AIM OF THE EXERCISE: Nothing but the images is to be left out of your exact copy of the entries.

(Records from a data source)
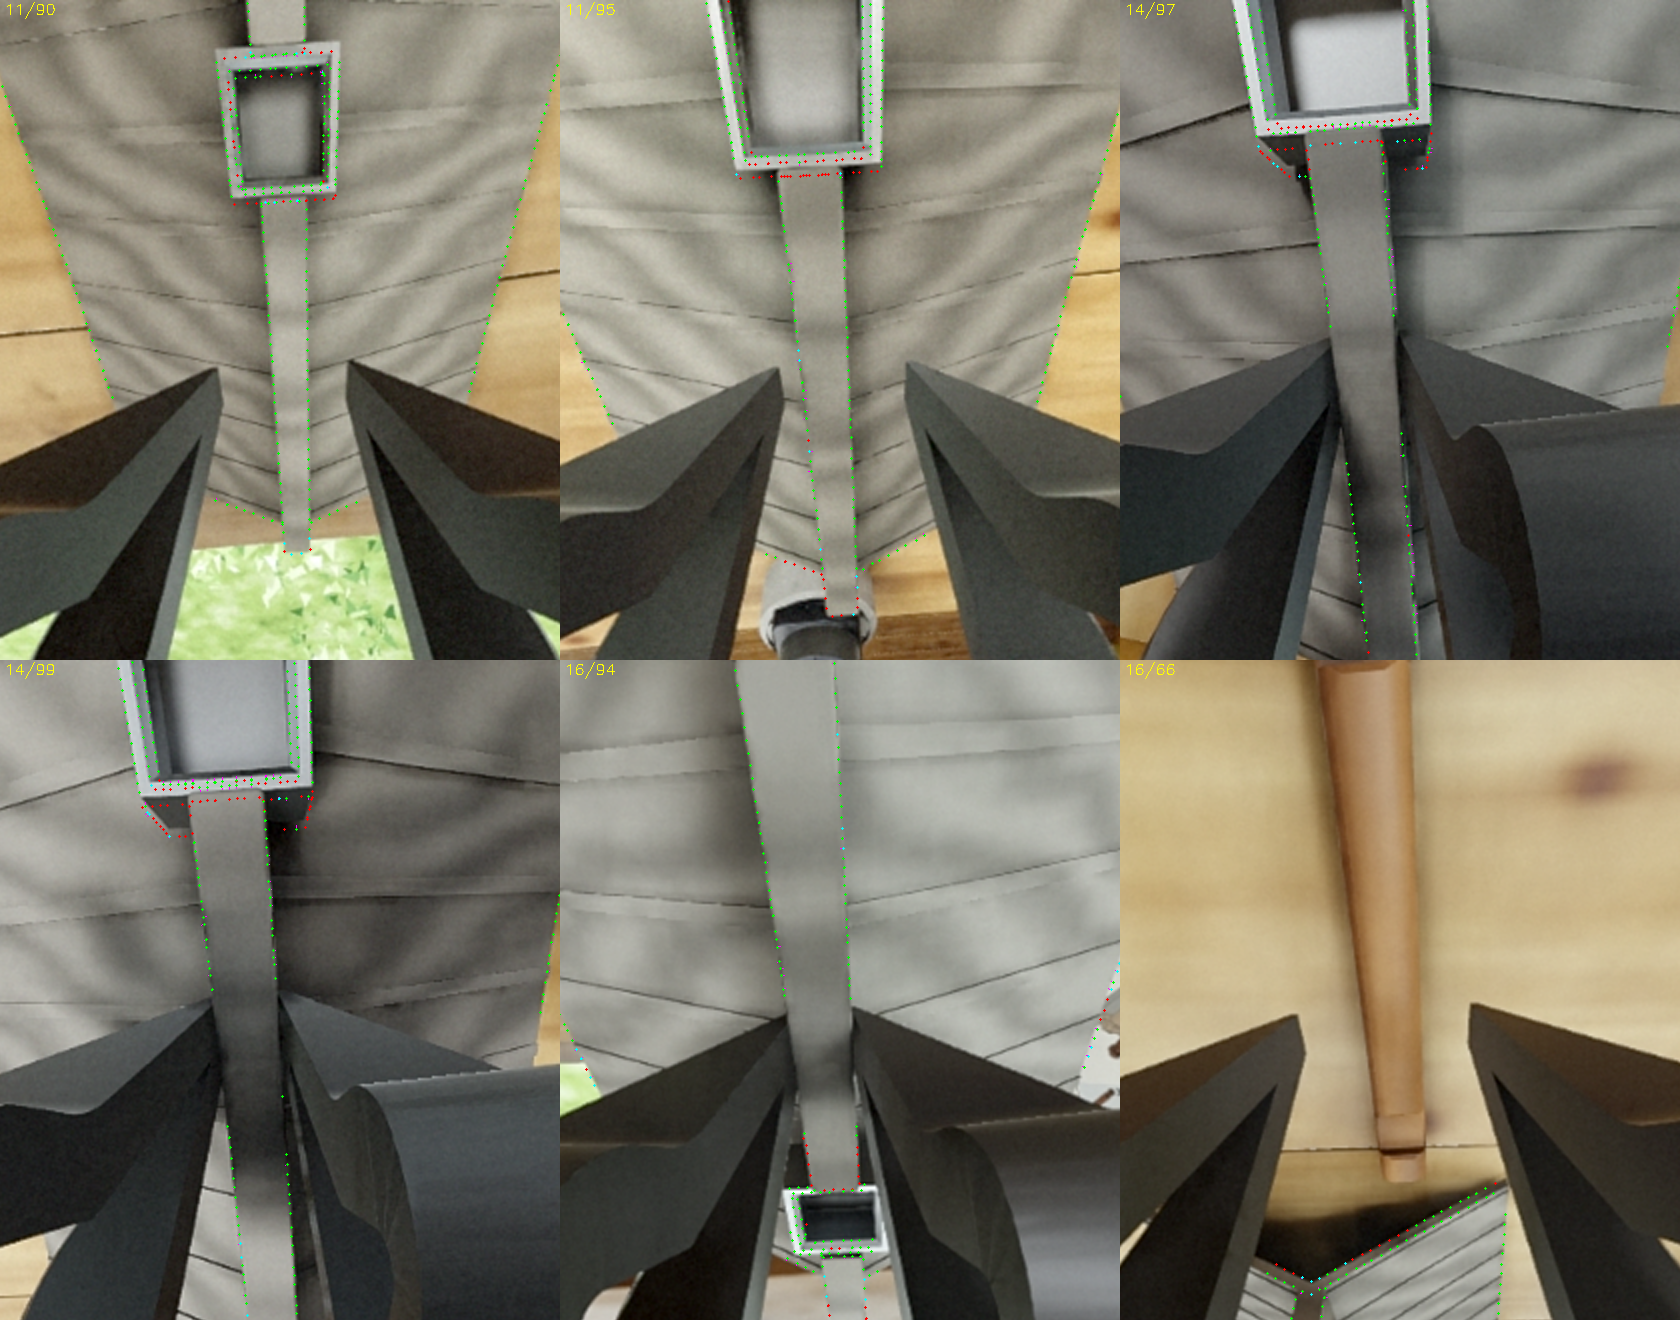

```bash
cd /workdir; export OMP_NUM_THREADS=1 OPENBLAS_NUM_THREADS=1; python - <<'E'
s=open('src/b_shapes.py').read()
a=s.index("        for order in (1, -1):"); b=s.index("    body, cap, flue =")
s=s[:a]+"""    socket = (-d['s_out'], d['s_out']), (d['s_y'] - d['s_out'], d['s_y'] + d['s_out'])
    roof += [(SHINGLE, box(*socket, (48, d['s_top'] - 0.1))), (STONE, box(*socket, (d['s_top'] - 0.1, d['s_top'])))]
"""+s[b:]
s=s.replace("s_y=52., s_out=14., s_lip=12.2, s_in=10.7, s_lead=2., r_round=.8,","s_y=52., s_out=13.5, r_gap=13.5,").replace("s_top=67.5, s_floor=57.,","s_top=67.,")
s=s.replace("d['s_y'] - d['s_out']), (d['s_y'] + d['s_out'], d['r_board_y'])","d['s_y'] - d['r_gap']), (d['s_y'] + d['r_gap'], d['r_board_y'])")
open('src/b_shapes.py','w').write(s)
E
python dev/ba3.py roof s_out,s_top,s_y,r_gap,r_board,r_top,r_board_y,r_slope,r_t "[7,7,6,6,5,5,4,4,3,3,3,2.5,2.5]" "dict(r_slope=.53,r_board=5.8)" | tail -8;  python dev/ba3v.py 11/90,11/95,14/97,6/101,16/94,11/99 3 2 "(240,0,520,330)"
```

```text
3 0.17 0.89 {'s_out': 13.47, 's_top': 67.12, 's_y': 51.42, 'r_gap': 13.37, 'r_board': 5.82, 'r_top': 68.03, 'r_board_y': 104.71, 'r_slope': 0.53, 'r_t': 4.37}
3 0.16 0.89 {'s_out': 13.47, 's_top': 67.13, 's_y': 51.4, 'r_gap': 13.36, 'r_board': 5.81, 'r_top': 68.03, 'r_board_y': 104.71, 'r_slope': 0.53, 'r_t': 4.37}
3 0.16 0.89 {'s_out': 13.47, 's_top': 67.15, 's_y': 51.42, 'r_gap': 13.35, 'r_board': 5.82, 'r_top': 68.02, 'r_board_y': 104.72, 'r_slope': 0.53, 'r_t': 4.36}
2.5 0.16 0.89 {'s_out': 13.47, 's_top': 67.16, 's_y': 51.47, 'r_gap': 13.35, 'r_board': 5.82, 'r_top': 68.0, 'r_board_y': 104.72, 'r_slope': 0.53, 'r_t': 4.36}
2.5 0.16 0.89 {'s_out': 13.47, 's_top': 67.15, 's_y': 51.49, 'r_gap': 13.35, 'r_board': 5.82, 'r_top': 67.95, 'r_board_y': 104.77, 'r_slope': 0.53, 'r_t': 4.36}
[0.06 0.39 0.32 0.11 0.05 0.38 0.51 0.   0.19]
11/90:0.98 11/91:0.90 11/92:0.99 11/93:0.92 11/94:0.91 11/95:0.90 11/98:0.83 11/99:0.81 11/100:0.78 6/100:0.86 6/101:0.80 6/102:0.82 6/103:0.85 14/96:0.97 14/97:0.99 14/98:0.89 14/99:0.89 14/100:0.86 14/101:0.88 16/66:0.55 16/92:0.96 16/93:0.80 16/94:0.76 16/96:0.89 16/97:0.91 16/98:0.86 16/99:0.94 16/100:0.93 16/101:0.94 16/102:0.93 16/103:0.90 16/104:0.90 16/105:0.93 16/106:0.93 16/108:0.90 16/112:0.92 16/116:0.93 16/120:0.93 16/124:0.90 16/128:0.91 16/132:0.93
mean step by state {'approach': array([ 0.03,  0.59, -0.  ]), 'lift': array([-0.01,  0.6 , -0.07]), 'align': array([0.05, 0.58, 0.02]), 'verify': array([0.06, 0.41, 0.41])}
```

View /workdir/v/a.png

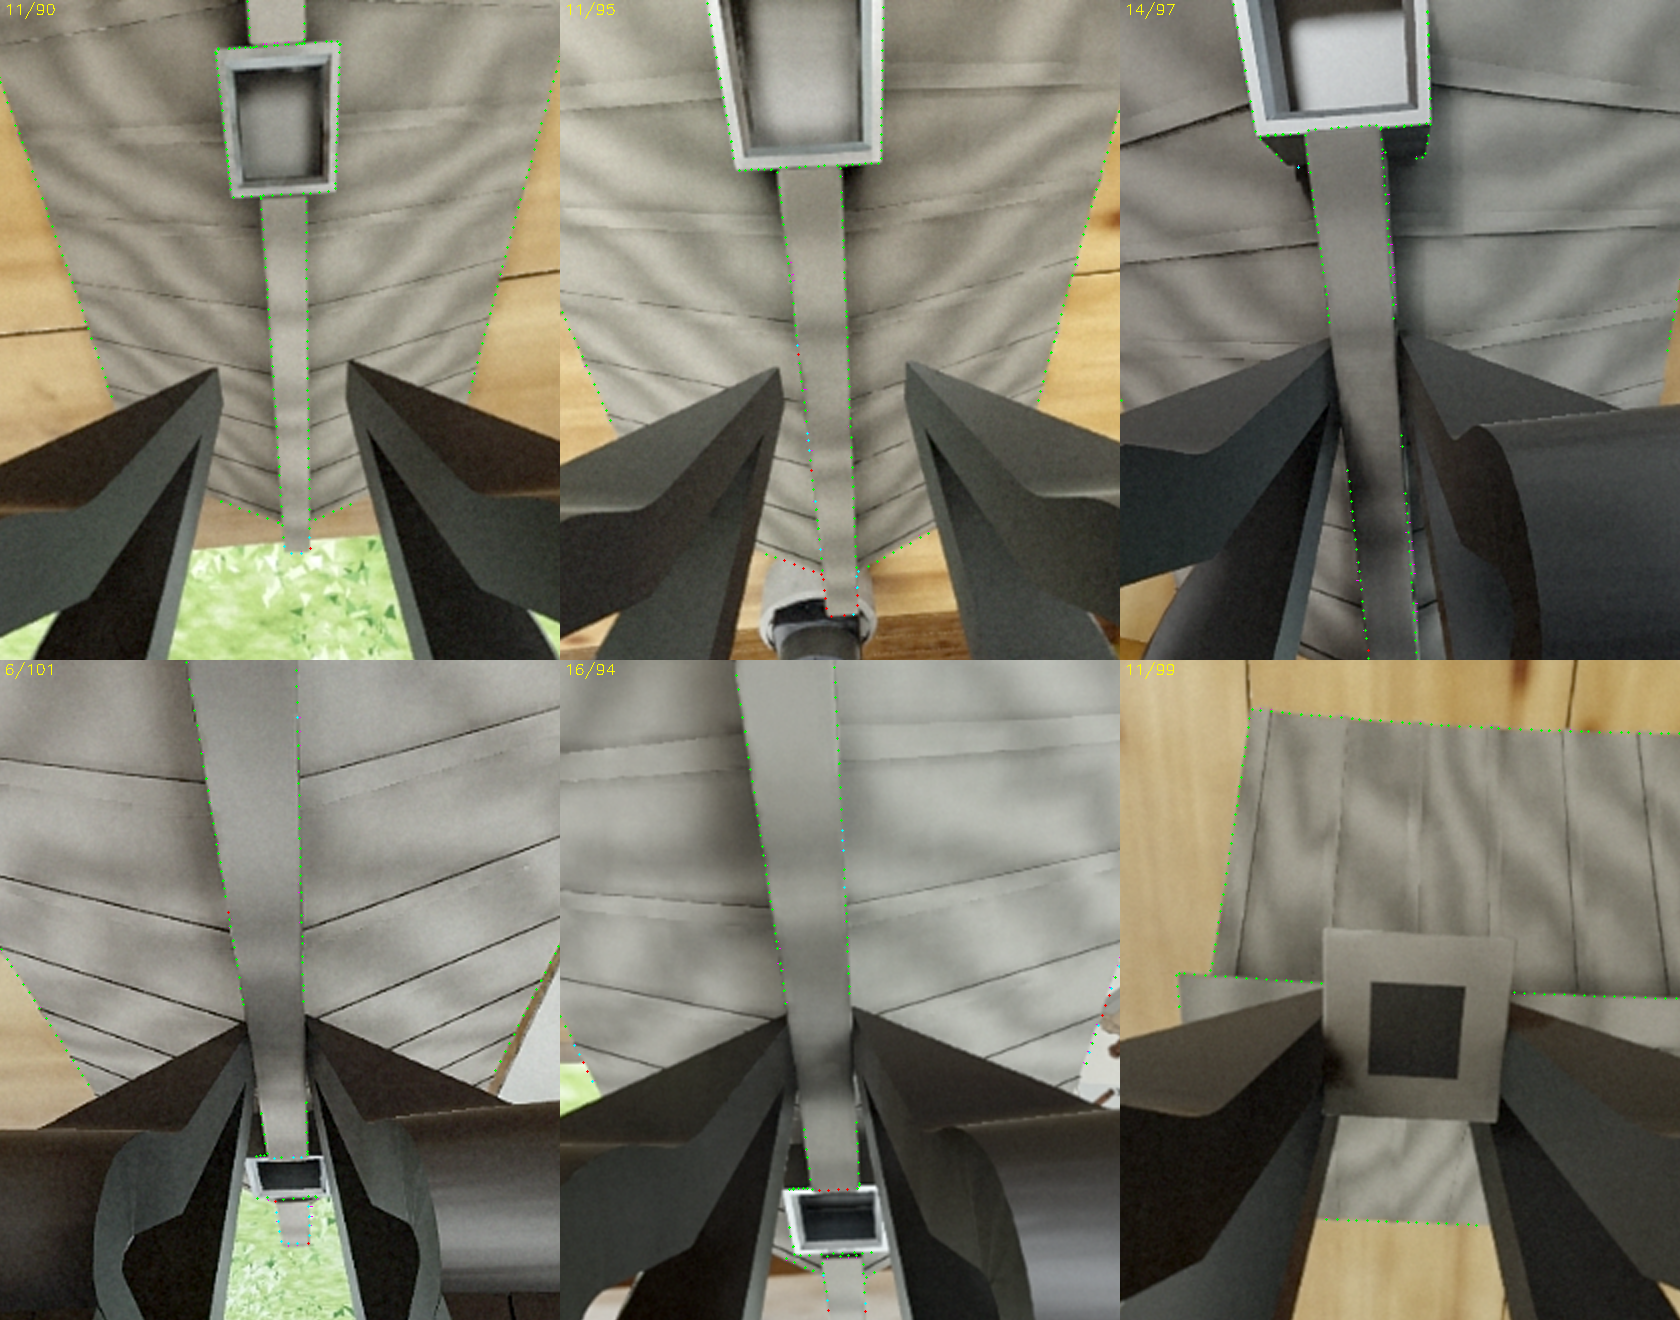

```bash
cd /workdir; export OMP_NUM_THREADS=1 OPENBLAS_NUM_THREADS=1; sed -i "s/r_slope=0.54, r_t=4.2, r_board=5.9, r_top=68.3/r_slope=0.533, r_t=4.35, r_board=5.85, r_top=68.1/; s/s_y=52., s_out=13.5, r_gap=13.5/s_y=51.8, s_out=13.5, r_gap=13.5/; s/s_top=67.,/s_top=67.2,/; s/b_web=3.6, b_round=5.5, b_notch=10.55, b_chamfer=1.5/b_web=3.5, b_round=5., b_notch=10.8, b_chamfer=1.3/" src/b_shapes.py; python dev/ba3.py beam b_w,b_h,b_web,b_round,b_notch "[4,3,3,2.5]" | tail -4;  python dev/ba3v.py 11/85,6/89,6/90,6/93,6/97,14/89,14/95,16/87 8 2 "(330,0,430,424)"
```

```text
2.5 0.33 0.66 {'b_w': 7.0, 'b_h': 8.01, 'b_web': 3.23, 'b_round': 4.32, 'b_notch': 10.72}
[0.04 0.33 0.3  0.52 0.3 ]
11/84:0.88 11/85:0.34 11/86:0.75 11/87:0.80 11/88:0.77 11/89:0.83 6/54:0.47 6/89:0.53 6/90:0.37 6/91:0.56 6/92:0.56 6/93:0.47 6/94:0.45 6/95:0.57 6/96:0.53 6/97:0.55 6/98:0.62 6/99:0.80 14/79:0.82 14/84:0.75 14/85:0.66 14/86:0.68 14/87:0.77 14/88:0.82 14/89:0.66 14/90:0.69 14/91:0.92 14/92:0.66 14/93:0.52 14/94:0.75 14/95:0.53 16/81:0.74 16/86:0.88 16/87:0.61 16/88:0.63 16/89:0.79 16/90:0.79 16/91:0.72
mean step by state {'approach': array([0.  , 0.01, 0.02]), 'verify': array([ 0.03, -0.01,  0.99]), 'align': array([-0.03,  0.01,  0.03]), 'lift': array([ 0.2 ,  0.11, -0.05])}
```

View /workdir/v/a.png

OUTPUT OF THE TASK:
```bash
cd /workdir; export OMP_NUM_THREADS=1 OPENBLAS_NUM_THREADS=1; python - <<'E'
s=open('src/b_shapes.py').read()
a=s.index("        for order in (1, -1):"); b=s.index("    body, cap, flue =")
s=s[:a]+"""    socket = (-d['s_out'], d['s_out']), (d['s_y'] - d['s_out'], d['s_y'] + d['s_out'])
    roof += [(SHINGLE, box(*socket, (48, d['s_top'] - 0.1))), (STONE, box(*socket, (d['s_top'] - 0.1, d['s_top'])))]
"""+s[b:]
s=s.replace("s_y=52., s_out=14., s_lip=12.2, s_in=10.7, s_lead=2., r_round=.8,","s_y=52., s_out=13.5, r_gap=13.5,").replace("s_top=67.5, s_floor=57.,","s_top=67.,")
s=s.replace("d['s_y'] - d['s_out']), (d['s_y'] + d['s_out'], d['r_board_y'])","d['s_y'] - d['r_gap']), (d['s_y'] + d['r_gap'], d['r_board_y'])")
open('src/b_shapes.py','w').write(s)
E
python dev/ba3.py roof s_out,s_top,s_y,r_gap,r_board,r_top,r_board_y,r_slope,r_t "[7,7,6,6,5,5,4,4,3,3,3,2.5,2.5]" "dict(r_slope=.53,r_board=5.8)" | tail -8;  python dev/ba3v.py 11/90,11/95,14/97,6/101,16/94,11/99 3 2 "(240,0,520,330)"
```

```text
3 0.17 0.89 {'s_out': 13.47, 's_top': 67.12, 's_y': 51.42, 'r_gap': 13.37, 'r_board': 5.82, 'r_top': 68.03, 'r_board_y': 104.71, 'r_slope': 0.53, 'r_t': 4.37}
3 0.16 0.89 {'s_out': 13.47, 's_top': 67.13, 's_y': 51.4, 'r_gap': 13.36, 'r_board': 5.81, 'r_top': 68.03, 'r_board_y': 104.71, 'r_slope': 0.53, 'r_t': 4.37}
3 0.16 0.89 {'s_out': 13.47, 's_top': 67.15, 's_y': 51.42, 'r_gap': 13.35, 'r_board': 5.82, 'r_top': 68.02, 'r_board_y': 104.72, 'r_slope': 0.53, 'r_t': 4.36}
2.5 0.16 0.89 {'s_out': 13.47, 's_top': 67.16, 's_y': 51.47, 'r_gap': 13.35, 'r_board': 5.82, 'r_top': 68.0, 'r_board_y': 104.72, 'r_slope': 0.53, 'r_t': 4.36}
2.5 0.16 0.89 {'s_out': 13.47, 's_top': 67.15, 's_y': 51.49, 'r_gap': 13.35, 'r_board': 5.82, 'r_top': 67.95, 'r_board_y': 104.77, 'r_slope': 0.53, 'r_t': 4.36}
[0.06 0.39 0.32 0.11 0.05 0.38 0.51 0.   0.19]
11/90:0.98 11/91:0.90 11/92:0.99 11/93:0.92 11/94:0.91 11/95:0.90 11/98:0.83 11/99:0.81 11/100:0.78 6/100:0.86 6/101:0.80 6/102:0.82 6/103:0.85 14/96:0.97 14/97:0.99 14/98:0.89 14/99:0.89 14/100:0.86 14/101:0.88 16/66:0.55 16/92:0.96 16/93:0.80 16/94:0.76 16/96:0.89 16/97:0.91 16/98:0.86 16/99:0.94 16/100:0.93 16/101:0.94 16/102:0.93 16/103:0.90 16/104:0.90 16/105:0.93 16/106:0.93 16/108:0.90 16/112:0.92 16/116:0.93 16/120:0.93 16/124:0.90 16/128:0.91 16/132:0.93
mean step by state {'approach': array([ 0.03,  0.59, -0.  ]), 'lift': array([-0.01,  0.6 , -0.07]), 'align': array([0.05, 0.58, 0.02]), 'verify': array([0.06, 0.41, 0.41])}
```

View /workdir/v/a.png


```bash
cd /workdir; export OMP_NUM_THREADS=1 OPENBLAS_NUM_THREADS=1; sed -i "s/r_slope=0.54, r_t=4.2, r_board=5.9, r_top=68.3/r_slope=0.533, r_t=4.35, r_board=5.85, r_top=68.1/; s/s_y=52., s_out=13.5, r_gap=13.5/s_y=51.8, s_out=13.5, r_gap=13.5/; s/s_top=67.,/s_top=67.2,/; s/b_web=3.6, b_round=5.5, b_notch=10.55, b_chamfer=1.5/b_web=3.5, b_round=5., b_notch=10.8, b_chamfer=1.3/" src/b_shapes.py; python dev/ba3.py beam b_w,b_h,b_web,b_round,b_notch "[4,3,3,2.5]" | tail -4;  python dev/ba3v.py 11/85,6/89,6/90,6/93,6/97,14/89,14/95,16/87 8 2 "(330,0,430,424)"
```

```text
2.5 0.33 0.66 {'b_w': 7.0, 'b_h': 8.01, 'b_web': 3.23, 'b_round': 4.32, 'b_notch': 10.72}
[0.04 0.33 0.3  0.52 0.3 ]
11/84:0.88 11/85:0.34 11/86:0.75 11/87:0.80 11/88:0.77 11/89:0.83 6/54:0.47 6/89:0.53 6/90:0.37 6/91:0.56 6/92:0.56 6/93:0.47 6/94:0.45 6/95:0.57 6/96:0.53 6/97:0.55 6/98:0.62 6/99:0.80 14/79:0.82 14/84:0.75 14/85:0.66 14/86:0.68 14/87:0.77 14/88:0.82 14/89:0.66 14/90:0.69 14/91:0.92 14/92:0.66 14/93:0.52 14/94:0.75 14/95:0.53 16/81:0.74 16/86:0.88 16/87:0.61 16/88:0.63 16/89:0.79 16/90:0.79 16/91:0.72
mean step by state {'approach': array([0.  , 0.01, 0.02]), 'verify': array([ 0.03, -0.01,  0.99]), 'align': array([-0.03,  0.01,  0.03]), 'lift': array([ 0.2 ,  0.11, -0.05])}
```

View /workdir/v/a.png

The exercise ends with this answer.